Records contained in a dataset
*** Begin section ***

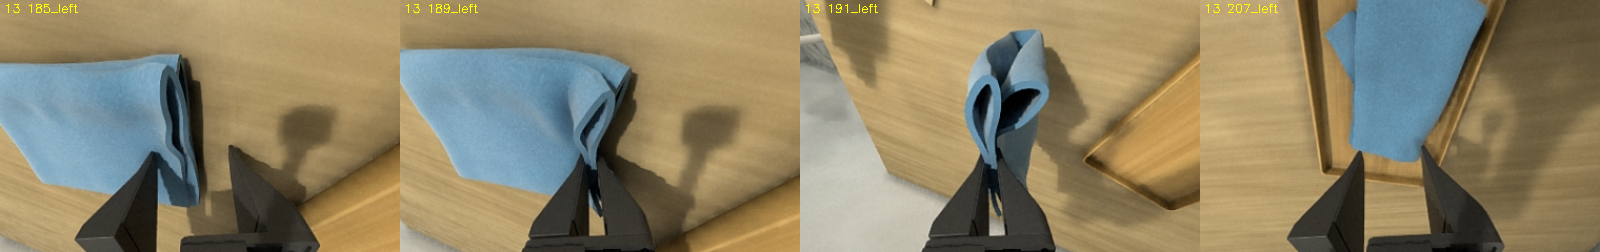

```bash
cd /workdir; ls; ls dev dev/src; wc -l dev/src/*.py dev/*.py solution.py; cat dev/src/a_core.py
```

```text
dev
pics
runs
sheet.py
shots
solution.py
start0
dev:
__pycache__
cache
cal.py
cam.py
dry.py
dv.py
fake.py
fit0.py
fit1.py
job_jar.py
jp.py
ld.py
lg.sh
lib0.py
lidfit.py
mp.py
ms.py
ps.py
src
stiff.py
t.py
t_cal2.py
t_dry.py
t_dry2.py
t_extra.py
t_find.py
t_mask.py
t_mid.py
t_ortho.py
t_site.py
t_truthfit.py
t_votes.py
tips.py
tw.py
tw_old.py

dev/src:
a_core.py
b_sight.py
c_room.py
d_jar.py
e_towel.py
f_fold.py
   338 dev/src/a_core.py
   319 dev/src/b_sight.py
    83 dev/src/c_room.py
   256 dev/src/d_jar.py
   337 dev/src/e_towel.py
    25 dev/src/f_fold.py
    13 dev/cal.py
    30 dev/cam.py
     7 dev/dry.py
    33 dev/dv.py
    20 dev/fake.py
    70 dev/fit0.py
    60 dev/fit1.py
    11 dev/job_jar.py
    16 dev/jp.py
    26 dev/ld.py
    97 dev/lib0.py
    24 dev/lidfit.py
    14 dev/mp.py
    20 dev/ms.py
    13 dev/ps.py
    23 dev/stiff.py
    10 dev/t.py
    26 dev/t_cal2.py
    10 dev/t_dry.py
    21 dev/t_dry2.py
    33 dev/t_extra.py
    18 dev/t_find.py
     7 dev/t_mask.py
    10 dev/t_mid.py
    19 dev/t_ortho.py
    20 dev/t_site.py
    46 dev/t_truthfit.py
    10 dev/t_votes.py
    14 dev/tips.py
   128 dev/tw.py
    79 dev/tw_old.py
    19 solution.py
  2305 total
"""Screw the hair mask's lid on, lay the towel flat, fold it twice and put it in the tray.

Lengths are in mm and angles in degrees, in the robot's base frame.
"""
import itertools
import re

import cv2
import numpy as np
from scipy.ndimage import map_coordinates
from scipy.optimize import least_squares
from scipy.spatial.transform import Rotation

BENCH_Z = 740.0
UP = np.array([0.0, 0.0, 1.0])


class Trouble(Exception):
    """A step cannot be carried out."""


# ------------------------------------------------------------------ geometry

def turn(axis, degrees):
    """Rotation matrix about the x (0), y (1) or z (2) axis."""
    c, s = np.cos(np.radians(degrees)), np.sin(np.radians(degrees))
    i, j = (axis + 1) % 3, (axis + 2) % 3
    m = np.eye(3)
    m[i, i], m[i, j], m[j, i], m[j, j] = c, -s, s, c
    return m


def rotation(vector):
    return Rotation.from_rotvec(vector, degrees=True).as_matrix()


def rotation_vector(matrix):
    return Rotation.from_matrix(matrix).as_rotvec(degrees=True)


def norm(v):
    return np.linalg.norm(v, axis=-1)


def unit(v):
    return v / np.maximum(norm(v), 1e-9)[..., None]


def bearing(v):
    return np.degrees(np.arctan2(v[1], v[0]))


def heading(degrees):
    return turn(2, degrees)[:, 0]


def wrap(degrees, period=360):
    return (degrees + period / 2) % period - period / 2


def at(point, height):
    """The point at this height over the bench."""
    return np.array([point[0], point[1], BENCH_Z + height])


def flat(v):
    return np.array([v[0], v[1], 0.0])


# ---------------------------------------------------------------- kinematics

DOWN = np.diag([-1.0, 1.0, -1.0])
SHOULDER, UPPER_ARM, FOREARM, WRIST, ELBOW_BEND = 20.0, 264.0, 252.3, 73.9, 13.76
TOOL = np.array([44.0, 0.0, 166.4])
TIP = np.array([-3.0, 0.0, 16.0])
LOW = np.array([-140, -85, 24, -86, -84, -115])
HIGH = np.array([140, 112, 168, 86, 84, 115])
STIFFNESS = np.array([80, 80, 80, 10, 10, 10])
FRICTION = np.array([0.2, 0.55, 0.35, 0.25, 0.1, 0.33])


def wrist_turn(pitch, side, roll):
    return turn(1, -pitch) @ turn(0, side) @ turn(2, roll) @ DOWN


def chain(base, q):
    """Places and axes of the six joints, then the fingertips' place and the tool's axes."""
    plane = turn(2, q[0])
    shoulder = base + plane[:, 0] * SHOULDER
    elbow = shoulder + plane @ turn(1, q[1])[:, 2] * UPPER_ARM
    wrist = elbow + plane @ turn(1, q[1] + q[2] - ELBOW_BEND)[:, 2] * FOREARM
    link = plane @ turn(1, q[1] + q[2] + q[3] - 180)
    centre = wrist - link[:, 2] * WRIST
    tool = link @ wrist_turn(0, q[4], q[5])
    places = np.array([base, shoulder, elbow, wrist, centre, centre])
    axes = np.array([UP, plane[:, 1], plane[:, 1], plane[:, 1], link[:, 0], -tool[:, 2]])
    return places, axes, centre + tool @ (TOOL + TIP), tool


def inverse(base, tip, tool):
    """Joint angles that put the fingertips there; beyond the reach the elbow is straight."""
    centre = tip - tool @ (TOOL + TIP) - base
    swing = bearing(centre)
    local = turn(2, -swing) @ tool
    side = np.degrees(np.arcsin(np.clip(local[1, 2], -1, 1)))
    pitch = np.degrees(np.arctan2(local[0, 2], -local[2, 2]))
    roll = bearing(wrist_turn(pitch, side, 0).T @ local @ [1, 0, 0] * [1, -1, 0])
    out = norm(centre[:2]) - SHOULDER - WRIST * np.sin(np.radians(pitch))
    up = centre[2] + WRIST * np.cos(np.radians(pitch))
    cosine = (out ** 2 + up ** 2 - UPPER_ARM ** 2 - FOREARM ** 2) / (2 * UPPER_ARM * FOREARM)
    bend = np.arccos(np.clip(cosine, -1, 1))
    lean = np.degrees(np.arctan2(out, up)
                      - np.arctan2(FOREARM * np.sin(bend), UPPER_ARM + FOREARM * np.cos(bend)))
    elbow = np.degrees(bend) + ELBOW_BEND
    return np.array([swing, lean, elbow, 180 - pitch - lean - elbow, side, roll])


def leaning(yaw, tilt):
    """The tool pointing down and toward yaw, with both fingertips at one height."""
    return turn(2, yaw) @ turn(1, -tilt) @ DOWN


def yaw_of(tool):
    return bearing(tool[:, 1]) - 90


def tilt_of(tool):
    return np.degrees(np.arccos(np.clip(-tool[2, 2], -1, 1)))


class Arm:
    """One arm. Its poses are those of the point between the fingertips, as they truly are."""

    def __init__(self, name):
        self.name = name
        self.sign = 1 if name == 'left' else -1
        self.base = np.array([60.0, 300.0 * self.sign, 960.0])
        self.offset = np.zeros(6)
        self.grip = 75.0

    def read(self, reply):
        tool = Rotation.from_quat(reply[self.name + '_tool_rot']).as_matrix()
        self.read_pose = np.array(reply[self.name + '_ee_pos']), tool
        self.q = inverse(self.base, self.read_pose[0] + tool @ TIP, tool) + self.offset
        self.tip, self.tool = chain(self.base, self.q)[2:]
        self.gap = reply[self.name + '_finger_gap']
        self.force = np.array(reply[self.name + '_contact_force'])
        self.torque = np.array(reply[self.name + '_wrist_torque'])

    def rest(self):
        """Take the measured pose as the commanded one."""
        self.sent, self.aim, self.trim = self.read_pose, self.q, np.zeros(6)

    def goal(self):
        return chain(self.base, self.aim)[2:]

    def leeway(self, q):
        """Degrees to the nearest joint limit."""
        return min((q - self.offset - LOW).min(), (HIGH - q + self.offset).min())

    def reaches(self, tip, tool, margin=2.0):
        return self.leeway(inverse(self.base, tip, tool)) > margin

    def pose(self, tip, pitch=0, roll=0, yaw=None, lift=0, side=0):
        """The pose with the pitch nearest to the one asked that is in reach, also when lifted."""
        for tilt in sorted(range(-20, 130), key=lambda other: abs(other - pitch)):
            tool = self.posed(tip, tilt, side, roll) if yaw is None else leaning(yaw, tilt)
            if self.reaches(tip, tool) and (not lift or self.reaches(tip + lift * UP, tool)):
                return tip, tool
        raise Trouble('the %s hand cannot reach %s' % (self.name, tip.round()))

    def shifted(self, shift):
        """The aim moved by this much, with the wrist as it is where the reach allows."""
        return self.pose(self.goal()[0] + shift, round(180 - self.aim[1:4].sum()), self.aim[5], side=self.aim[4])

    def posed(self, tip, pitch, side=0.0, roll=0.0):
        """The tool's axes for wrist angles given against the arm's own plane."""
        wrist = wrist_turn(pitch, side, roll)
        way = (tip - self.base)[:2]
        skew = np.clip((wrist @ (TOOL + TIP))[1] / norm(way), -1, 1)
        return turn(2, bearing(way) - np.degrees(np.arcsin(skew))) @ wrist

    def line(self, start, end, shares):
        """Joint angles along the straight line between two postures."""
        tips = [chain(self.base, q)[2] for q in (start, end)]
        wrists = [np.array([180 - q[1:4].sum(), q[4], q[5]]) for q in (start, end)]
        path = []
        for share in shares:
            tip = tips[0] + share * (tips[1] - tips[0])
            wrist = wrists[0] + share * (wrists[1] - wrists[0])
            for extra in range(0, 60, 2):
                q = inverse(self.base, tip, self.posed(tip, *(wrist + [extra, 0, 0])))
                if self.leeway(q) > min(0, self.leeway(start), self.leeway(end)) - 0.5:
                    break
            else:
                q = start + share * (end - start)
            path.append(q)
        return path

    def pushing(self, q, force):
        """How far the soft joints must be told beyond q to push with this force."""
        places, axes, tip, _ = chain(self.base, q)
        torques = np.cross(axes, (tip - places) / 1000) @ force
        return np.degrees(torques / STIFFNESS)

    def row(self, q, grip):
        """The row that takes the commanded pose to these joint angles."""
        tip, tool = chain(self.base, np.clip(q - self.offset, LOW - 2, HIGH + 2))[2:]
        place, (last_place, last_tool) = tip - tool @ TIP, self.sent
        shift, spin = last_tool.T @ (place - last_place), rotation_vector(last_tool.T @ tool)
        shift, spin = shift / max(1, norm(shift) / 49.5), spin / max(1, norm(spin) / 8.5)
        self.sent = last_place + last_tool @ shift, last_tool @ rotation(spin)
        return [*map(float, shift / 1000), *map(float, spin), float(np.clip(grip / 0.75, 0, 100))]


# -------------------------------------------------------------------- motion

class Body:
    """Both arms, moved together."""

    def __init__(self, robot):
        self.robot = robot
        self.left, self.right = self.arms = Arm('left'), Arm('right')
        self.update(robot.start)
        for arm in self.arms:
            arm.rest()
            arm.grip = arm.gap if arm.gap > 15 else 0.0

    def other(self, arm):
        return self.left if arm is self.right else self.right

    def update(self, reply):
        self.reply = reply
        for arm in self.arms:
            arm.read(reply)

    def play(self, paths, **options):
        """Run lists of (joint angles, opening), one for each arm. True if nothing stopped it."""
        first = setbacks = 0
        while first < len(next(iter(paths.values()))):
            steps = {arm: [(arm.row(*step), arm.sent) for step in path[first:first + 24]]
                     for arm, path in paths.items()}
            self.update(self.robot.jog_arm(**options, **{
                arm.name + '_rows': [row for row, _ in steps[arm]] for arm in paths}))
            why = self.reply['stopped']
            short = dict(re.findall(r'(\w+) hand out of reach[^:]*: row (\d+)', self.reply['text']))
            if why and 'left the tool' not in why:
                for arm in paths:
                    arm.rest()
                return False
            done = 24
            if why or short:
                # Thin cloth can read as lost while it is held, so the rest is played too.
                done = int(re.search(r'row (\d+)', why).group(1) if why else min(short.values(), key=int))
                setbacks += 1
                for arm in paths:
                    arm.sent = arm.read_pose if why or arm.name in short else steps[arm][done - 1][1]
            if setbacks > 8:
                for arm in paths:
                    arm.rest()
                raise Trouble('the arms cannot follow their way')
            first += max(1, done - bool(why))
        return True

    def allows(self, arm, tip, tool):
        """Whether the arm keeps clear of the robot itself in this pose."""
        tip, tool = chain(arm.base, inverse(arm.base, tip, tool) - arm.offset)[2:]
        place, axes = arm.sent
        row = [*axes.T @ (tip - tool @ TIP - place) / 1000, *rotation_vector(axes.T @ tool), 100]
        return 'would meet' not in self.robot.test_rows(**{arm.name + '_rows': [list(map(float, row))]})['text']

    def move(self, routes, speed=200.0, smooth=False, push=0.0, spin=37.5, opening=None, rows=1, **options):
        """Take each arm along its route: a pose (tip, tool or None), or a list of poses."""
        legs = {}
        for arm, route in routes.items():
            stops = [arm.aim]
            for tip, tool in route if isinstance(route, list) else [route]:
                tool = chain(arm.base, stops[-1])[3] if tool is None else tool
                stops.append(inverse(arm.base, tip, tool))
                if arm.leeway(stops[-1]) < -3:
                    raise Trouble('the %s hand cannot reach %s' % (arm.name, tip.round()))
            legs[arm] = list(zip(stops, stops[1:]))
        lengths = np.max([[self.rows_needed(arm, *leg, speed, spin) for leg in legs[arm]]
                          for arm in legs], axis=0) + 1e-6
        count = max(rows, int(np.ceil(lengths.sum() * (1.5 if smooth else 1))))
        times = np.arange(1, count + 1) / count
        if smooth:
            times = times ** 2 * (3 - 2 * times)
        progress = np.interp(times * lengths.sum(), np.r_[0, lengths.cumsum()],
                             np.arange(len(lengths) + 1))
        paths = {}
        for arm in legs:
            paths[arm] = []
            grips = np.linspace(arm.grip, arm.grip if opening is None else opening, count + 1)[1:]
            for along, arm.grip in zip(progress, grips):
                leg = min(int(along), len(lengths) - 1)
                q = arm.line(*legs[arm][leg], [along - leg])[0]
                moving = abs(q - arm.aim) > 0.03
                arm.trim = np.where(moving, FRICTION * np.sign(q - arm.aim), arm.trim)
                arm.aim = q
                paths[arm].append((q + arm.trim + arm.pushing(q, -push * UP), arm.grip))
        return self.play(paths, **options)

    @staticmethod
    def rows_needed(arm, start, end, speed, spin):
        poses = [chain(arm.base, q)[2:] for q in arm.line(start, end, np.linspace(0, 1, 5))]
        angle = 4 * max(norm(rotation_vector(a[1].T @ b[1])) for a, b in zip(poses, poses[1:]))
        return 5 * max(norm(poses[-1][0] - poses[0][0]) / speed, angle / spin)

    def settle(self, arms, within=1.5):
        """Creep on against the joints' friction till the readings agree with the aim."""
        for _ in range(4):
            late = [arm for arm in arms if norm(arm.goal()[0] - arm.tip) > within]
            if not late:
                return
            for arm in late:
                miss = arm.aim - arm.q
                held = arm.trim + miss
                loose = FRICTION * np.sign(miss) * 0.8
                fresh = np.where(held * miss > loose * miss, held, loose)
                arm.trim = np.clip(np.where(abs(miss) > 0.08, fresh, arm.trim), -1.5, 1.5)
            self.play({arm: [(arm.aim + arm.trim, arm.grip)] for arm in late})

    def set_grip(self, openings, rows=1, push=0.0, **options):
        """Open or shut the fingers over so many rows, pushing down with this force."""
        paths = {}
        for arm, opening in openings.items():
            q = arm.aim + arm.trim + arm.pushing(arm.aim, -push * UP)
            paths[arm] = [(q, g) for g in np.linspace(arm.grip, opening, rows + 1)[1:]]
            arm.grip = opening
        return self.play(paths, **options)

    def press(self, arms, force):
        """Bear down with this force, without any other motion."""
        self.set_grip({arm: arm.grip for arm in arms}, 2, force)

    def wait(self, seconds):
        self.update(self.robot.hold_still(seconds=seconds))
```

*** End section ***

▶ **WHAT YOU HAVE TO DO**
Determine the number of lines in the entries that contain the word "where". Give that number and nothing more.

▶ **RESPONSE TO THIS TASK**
4